Barnes and Peter share a look. "Sounds like electrolysis to me," Peter says finally. "Water being split into hydrogen and oxygen - elements you have no control over, so you won't be able to sense them."

"I'd bet that hauler has regular H2/O2 reaction control thrusters for maneuvering." Barnes snorts. "They literally fuel their own economy. Whatever surplus they get goes off-planet, which is what keeps this prison afloat."

"Why the hauler at all, though? Why don't they just strap a course-correcting reactor or something on the asteroid and send it on its merry way?" Peter muses. "Could even melt some of the ice for reaction mass."

"Because every drop is precious here," Isabelle says. "Temperatures are high and air pressure is pathetic, so ice melts and water boils too fast. They can't afford to lose even one batch - it'll be catastrophic."
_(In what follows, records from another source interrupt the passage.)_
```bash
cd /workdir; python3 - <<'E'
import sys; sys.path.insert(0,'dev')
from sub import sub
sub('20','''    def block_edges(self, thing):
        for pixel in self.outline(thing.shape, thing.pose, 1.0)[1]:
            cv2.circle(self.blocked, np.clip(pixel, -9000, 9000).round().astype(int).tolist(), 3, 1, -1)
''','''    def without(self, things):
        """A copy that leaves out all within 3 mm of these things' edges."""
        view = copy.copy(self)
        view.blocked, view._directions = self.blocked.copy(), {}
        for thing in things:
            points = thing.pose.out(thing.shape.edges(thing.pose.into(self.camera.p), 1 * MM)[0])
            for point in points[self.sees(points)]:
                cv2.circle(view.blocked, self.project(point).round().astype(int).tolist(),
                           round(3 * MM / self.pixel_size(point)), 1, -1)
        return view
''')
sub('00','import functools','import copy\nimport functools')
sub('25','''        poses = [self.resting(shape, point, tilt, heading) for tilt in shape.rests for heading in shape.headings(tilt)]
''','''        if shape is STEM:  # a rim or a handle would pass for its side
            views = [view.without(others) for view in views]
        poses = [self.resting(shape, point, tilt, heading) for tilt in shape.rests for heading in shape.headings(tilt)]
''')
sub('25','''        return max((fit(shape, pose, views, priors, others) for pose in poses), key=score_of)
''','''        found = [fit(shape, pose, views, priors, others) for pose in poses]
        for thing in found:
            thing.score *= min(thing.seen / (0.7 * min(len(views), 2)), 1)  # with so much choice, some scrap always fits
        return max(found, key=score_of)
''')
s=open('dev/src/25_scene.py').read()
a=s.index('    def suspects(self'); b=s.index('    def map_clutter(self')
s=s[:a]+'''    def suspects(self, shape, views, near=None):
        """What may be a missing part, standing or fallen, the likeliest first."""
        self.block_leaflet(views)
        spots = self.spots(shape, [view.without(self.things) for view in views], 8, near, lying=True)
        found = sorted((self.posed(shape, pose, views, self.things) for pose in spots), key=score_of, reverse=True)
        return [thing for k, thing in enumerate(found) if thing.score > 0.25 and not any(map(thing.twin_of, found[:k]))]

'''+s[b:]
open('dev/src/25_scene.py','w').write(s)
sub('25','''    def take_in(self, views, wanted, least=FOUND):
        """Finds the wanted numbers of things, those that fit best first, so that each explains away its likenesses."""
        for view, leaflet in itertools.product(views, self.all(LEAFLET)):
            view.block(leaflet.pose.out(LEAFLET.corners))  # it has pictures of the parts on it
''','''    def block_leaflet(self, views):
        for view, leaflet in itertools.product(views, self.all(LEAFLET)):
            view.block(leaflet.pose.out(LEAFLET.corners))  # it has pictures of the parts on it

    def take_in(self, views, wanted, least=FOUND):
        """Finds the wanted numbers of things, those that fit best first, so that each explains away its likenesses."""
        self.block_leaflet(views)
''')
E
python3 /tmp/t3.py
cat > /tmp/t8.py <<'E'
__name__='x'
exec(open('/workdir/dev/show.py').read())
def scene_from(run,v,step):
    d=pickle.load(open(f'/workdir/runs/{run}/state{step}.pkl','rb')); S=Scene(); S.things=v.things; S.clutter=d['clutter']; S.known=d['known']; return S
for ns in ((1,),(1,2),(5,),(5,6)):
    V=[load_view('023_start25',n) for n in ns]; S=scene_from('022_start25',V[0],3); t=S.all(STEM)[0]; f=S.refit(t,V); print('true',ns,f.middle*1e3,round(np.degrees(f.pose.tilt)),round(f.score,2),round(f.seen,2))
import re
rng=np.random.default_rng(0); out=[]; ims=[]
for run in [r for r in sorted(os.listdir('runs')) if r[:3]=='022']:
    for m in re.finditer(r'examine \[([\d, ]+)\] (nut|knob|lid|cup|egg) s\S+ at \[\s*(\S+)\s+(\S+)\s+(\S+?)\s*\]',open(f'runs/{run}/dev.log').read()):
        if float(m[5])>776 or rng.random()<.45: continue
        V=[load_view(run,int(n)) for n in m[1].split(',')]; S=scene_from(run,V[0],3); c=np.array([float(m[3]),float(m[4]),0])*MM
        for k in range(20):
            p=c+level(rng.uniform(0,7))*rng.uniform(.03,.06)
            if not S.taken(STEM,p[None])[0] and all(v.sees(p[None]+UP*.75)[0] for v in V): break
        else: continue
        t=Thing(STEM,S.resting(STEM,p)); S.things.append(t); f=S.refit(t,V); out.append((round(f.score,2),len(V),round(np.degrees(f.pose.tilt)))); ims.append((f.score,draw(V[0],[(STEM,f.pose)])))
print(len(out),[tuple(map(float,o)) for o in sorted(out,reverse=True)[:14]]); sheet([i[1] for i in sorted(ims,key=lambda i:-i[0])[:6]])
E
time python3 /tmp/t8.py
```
Peter hums thoughtfully. "This is the ore processing silo, right?" He points to a circular negative space. Lines radiate from it, denoting those slow-moving conveyor belts.

She nods.

He taps the map on the left. It's supposed to superimpose with the others, to denote the pipes above and below the main lines. This one has a spiral instead of the processing silo's blank space, and Isabelle knows what he's asking. "That one was easy. The water down there felt weirdly sick and hot. Felt like I was being singed." She shrugs. "Radiation shielding for the eezo core was the obvious guess."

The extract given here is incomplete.